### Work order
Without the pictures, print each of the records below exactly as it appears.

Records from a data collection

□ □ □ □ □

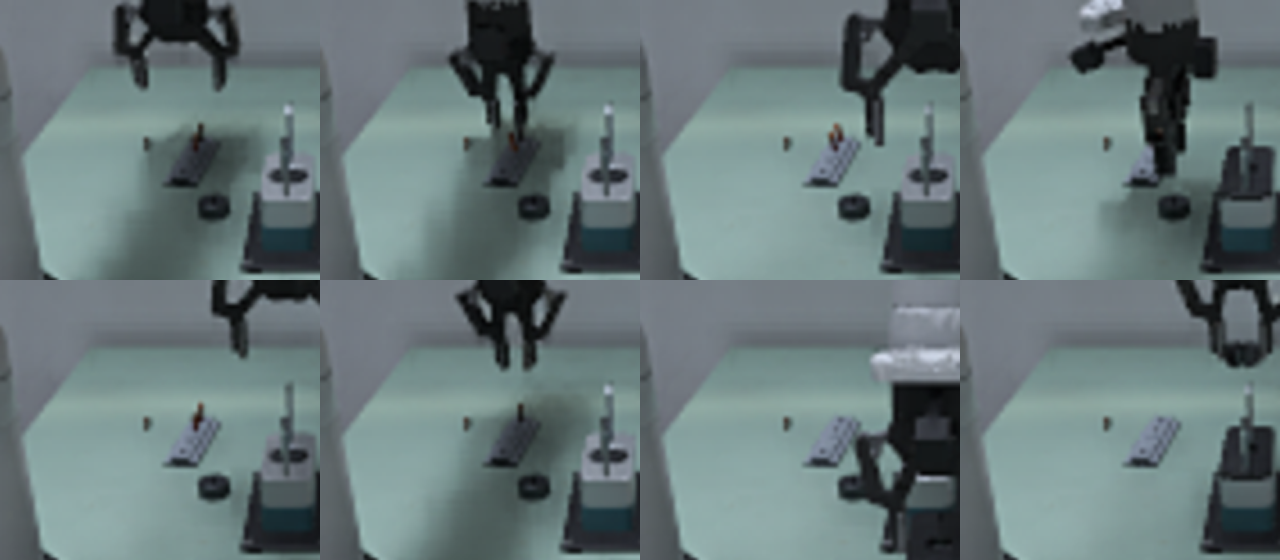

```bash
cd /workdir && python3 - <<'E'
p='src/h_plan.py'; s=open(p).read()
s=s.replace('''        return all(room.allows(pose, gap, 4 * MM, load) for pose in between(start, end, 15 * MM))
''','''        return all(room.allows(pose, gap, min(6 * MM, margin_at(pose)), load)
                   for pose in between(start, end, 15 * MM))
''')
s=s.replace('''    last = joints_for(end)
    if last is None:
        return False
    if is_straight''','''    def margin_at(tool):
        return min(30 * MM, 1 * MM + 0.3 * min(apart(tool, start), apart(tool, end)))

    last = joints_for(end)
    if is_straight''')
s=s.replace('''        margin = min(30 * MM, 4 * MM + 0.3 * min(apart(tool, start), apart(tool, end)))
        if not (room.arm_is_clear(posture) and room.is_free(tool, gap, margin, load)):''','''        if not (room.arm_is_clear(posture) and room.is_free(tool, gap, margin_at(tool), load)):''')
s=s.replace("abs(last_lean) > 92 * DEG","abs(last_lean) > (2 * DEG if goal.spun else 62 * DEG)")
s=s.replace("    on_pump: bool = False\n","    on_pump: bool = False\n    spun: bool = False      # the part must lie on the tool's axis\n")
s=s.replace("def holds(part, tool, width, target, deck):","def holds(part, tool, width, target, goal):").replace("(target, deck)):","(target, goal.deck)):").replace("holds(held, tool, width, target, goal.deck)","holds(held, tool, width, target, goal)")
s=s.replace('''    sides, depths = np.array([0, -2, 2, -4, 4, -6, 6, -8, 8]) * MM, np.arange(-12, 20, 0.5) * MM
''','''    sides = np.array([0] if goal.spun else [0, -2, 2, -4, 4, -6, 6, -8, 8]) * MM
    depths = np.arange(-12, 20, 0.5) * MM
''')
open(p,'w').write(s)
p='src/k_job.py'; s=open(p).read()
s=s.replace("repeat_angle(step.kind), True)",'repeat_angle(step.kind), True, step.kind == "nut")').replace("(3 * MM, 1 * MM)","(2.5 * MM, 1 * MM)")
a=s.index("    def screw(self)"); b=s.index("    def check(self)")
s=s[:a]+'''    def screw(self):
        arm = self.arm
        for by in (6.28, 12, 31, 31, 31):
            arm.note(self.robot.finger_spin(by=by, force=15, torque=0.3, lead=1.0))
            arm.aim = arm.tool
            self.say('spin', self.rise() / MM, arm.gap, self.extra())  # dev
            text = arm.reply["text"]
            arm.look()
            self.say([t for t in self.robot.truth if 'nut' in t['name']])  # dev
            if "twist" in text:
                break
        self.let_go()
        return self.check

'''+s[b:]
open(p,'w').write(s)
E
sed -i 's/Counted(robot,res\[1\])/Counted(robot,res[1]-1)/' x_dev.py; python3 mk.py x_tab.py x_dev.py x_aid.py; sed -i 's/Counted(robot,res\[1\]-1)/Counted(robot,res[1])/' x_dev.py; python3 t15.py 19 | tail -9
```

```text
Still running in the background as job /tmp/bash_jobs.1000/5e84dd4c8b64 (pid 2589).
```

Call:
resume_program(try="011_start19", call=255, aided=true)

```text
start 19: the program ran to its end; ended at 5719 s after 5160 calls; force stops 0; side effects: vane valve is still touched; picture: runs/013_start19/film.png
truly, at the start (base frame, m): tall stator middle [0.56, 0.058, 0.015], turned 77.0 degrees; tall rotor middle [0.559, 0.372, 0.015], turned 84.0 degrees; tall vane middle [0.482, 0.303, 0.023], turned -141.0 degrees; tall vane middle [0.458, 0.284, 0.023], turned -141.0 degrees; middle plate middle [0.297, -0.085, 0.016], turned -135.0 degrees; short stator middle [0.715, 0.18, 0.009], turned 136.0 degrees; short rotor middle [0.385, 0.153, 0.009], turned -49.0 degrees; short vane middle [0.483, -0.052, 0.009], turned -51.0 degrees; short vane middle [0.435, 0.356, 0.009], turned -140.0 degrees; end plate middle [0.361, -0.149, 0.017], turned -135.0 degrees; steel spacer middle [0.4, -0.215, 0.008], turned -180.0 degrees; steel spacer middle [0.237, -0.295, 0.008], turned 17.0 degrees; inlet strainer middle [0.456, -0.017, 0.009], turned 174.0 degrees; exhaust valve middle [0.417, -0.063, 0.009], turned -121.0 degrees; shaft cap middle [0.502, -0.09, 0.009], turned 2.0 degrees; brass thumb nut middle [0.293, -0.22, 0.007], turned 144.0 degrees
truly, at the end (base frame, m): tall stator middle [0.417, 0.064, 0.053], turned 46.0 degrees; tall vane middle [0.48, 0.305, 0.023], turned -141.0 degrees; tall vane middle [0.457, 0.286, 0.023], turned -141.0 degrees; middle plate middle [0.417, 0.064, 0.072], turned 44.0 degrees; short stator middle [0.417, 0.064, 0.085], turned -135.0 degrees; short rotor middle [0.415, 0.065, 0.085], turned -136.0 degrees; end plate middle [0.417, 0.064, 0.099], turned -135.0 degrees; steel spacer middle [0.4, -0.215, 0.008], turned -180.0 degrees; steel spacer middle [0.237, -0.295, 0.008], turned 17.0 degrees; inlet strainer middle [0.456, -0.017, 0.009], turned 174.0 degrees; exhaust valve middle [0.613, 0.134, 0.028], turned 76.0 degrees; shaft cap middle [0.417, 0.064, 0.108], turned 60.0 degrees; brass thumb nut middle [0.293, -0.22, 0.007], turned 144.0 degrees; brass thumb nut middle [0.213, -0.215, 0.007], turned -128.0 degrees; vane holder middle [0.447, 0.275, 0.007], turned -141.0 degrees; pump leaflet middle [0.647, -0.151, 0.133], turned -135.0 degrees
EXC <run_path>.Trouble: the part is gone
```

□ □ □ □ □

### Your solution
```bash
cd /workdir && python3 - <<'E'
p='src/h_plan.py'; s=open(p).read()
s=s.replace('''        return all(room.allows(pose, gap, 4 * MM, load) for pose in between(start, end, 15 * MM))
''','''        return all(room.allows(pose, gap, min(6 * MM, margin_at(pose)), load)
                   for pose in between(start, end, 15 * MM))
''')
s=s.replace('''    last = joints_for(end)
    if last is None:
        return False
    if is_straight''','''    def margin_at(tool):
        return min(30 * MM, 1 * MM + 0.3 * min(apart(tool, start), apart(tool, end)))

    last = joints_for(end)
    if is_straight''')
s=s.replace('''        margin = min(30 * MM, 4 * MM + 0.3 * min(apart(tool, start), apart(tool, end)))
        if not (room.arm_is_clear(posture) and room.is_free(tool, gap, margin, load)):''','''        if not (room.arm_is_clear(posture) and room.is_free(tool, gap, margin_at(tool), load)):''')
s=s.replace("abs(last_lean) > 92 * DEG","abs(last_lean) > (2 * DEG if goal.spun else 62 * DEG)")
s=s.replace("    on_pump: bool = False\n","    on_pump: bool = False\n    spun: bool = False      # the part must lie on the tool's axis\n")
s=s.replace("def holds(part, tool, width, target, deck):","def holds(part, tool, width, target, goal):").replace("(target, deck)):","(target, goal.deck)):").replace("holds(held, tool, width, target, goal.deck)","holds(held, tool, width, target, goal)")
s=s.replace('''    sides, depths = np.array([0, -2, 2, -4, 4, -6, 6, -8, 8]) * MM, np.arange(-12, 20, 0.5) * MM
''','''    sides = np.array([0] if goal.spun else [0, -2, 2, -4, 4, -6, 6, -8, 8]) * MM
    depths = np.arange(-12, 20, 0.5) * MM
''')
open(p,'w').write(s)
p='src/k_job.py'; s=open(p).read()
s=s.replace("repeat_angle(step.kind), True)",'repeat_angle(step.kind), True, step.kind == "nut")').replace("(3 * MM, 1 * MM)","(2.5 * MM, 1 * MM)")
a=s.index("    def screw(self)"); b=s.index("    def check(self)")
s=s[:a]+'''    def screw(self):
        arm = self.arm
        for by in (6.28, 12, 31, 31, 31):
            arm.note(self.robot.finger_spin(by=by, force=15, torque=0.3, lead=1.0))
            arm.aim = arm.tool
            self.say('spin', self.rise() / MM, arm.gap, self.extra())  # dev
            text = arm.reply["text"]
            arm.look()
            self.say([t for t in self.robot.truth if 'nut' in t['name']])  # dev
            if "twist" in text:
                break
        self.let_go()
        return self.check

'''+s[b:]
open(p,'w').write(s)
E
sed -i 's/Counted(robot,res\[1\])/Counted(robot,res[1]-1)/' x_dev.py; python3 mk.py x_tab.py x_dev.py x_aid.py; sed -i 's/Counted(robot,res\[1\]-1)/Counted(robot,res[1])/' x_dev.py; python3 t15.py 19 | tail -9
```

```text
Still running in the background as job /tmp/bash_jobs.1000/5e84dd4c8b64 (pid 2589).
```

Call:
resume_program(try="011_start19", call=255, aided=true)

```text
start 19: the program ran to its end; ended at 5719 s after 5160 calls; force stops 0; side effects: vane valve is still touched; picture: runs/013_start19/film.png
truly, at the start (base frame, m): tall stator middle [0.56, 0.058, 0.015], turned 77.0 degrees; tall rotor middle [0.559, 0.372, 0.015], turned 84.0 degrees; tall vane middle [0.482, 0.303, 0.023], turned -141.0 degrees; tall vane middle [0.458, 0.284, 0.023], turned -141.0 degrees; middle plate middle [0.297, -0.085, 0.016], turned -135.0 degrees; short stator middle [0.715, 0.18, 0.009], turned 136.0 degrees; short rotor middle [0.385, 0.153, 0.009], turned -49.0 degrees; short vane middle [0.483, -0.052, 0.009], turned -51.0 degrees; short vane middle [0.435, 0.356, 0.009], turned -140.0 degrees; end plate middle [0.361, -0.149, 0.017], turned -135.0 degrees; steel spacer middle [0.4, -0.215, 0.008], turned -180.0 degrees; steel spacer middle [0.237, -0.295, 0.008], turned 17.0 degrees; inlet strainer middle [0.456, -0.017, 0.009], turned 174.0 degrees; exhaust valve middle [0.417, -0.063, 0.009], turned -121.0 degrees; shaft cap middle [0.502, -0.09, 0.009], turned 2.0 degrees; brass thumb nut middle [0.293, -0.22, 0.007], turned 144.0 degrees
truly, at the end (base frame, m): tall stator middle [0.417, 0.064, 0.053], turned 46.0 degrees; tall vane middle [0.48, 0.305, 0.023], turned -141.0 degrees; tall vane middle [0.457, 0.286, 0.023], turned -141.0 degrees; middle plate middle [0.417, 0.064, 0.072], turned 44.0 degrees; short stator middle [0.417, 0.064, 0.085], turned -135.0 degrees; short rotor middle [0.415, 0.065, 0.085], turned -136.0 degrees; end plate middle [0.417, 0.064, 0.099], turned -135.0 degrees; steel spacer middle [0.4, -0.215, 0.008], turned -180.0 degrees; steel spacer middle [0.237, -0.295, 0.008], turned 17.0 degrees; inlet strainer middle [0.456, -0.017, 0.009], turned 174.0 degrees; exhaust valve middle [0.613, 0.134, 0.028], turned 76.0 degrees; shaft cap middle [0.417, 0.064, 0.108], turned 60.0 degrees; brass thumb nut middle [0.293, -0.22, 0.007], turned 144.0 degrees; brass thumb nut middle [0.213, -0.215, 0.007], turned -128.0 degrees; vane holder middle [0.447, 0.275, 0.007], turned -141.0 degrees; pump leaflet middle [0.647, -0.151, 0.133], turned -135.0 degrees
EXC <run_path>.Trouble: the part is gone
```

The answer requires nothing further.